Car, voyez-vous, je suis un peu comme eux. Malgré ma conviction née d’intuition haute, malgré ma raison convaincue de suivre cette voie, je ne peux me dépendre de cette stupéfaction-là de voir que, malgré tout cela et plus encore, ça tient et ça marche, et même ça court, – et que le “ça” ne désigne pas du tout le Système mais bien la “Crise d’Effondrement du Système”... Je parle moins de tel ou tel mouvement, telle ou telle manifestation, que du sentiment irrésistible qui ne cesse de grandir, d’être au bord, d’être au fond, d’être devant quelque chose qui ressemble à un abîme, d’être dans quelque chose d’absolument incompréhensible, quelque chose qui prétend être Équilibre même et dont le destin par conséquent est d’être rompu... Something has to give, Everything got to give !
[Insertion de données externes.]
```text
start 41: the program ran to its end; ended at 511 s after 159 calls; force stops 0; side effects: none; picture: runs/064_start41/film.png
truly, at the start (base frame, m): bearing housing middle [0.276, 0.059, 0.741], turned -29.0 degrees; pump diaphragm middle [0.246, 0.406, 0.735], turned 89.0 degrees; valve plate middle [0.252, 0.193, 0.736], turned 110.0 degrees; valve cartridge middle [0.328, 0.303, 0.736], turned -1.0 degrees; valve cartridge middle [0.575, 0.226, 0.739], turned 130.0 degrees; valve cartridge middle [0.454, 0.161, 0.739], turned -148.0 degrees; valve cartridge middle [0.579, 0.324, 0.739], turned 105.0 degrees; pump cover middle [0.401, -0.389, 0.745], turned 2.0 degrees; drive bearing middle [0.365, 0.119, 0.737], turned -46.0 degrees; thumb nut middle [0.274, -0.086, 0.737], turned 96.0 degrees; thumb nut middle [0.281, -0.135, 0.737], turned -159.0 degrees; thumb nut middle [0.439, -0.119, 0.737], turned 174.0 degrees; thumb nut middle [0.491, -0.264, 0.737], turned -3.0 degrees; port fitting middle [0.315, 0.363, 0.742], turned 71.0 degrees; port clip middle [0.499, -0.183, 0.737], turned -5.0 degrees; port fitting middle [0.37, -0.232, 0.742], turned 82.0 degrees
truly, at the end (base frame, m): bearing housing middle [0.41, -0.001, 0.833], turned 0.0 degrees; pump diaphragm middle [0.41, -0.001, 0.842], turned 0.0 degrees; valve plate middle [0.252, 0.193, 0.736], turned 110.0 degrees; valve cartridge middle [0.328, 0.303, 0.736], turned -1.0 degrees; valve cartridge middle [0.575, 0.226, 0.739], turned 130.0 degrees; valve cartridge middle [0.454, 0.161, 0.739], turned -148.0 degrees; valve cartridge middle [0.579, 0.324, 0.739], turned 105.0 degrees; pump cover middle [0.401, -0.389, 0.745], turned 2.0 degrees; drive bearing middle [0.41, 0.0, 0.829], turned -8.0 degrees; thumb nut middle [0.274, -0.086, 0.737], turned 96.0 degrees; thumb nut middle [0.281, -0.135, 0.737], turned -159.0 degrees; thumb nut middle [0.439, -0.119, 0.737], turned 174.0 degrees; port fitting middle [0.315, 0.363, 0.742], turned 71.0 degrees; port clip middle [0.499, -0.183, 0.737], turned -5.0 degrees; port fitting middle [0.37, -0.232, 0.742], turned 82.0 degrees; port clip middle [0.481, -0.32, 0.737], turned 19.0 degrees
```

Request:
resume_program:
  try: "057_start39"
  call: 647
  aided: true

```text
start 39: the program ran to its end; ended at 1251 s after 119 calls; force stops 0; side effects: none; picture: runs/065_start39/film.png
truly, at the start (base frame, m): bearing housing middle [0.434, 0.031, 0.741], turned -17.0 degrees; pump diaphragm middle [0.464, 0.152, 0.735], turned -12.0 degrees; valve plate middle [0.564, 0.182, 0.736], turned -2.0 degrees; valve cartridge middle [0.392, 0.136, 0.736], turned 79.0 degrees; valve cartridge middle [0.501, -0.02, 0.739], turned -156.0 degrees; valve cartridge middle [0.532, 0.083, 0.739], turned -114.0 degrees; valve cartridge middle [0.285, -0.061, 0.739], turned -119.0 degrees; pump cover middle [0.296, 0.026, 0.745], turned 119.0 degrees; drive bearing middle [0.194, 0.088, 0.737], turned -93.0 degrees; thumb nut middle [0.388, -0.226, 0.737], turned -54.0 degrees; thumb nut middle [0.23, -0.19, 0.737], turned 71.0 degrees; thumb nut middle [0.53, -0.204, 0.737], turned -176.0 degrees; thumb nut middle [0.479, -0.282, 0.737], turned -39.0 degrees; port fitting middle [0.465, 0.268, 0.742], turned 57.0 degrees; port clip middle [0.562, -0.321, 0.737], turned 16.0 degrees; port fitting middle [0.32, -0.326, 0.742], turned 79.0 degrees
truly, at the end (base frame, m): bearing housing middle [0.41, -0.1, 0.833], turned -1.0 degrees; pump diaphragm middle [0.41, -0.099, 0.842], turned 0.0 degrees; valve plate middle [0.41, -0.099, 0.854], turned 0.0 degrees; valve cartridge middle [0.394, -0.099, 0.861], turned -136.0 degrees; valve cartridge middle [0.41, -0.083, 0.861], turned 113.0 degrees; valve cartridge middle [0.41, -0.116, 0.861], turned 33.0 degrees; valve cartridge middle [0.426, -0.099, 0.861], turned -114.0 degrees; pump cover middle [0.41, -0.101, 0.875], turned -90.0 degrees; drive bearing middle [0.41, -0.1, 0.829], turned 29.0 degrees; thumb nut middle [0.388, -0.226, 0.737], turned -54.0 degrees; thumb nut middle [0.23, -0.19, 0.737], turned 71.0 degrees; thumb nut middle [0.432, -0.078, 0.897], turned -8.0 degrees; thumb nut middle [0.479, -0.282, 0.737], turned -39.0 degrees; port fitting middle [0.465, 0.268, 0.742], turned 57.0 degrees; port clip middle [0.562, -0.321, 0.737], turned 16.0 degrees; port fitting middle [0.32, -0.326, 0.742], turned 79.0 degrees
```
Je veux parler de ce que nous désignons souvent comme une “folie” sur ce site, et moi comme les autres, et même plus fou que les autres, qui est cette crise nerveuse globale, qui est un colossal mouvement de rejet du plus profond de l’être collectif de tout ce que le Système entendrait nous imposer. Voyez-vous, dans ce cas je ne fais pas de vraie différence entre zombiesSystème et antiSystème, j’oublie mon mépris et ma colère pour les premiers, ma connivence incertaine pour les seconds, pour en venir à ce mouvement d’unité collective, de révolte et de répulsion venu du fond de nous-mêmes, quoi que nous voulions et fassions, quoi que nous en sachions. L’essentiel dans ce propos est bien d’accepter l’idée que la plupart des acteurs ne savent pas qu’ils ne savent pas que tous, nous avons plus ou moins cette attitude, sans le savoir nous-mêmes et en croisant parfois une vérité-de-situation que nous n’osons accepter complètement quand elle se révèle. (C’est le fameux “unknow-unknows” du grand philosophe de l’école du Pentagone Donald Rumsfeld porté à son extrême de complication : les “knowns/unknowns unknow-unknows”.)
... Et d’ailleurs, ceci, plus que tout le reste et au-dessus de tout le reste : voyez-vous, pour la première fois depuis l’Aube des Temps, nous ne sommes plus acteurs de nous-mêmes mais spectateurs de notre destin, et notre destin comme séparé de nous, impérieux, puissant, grondant, notre destin comme un torrent... Cette étrange et terrible époque est aussi une fascination qui nous emporte vers des rives inconnues.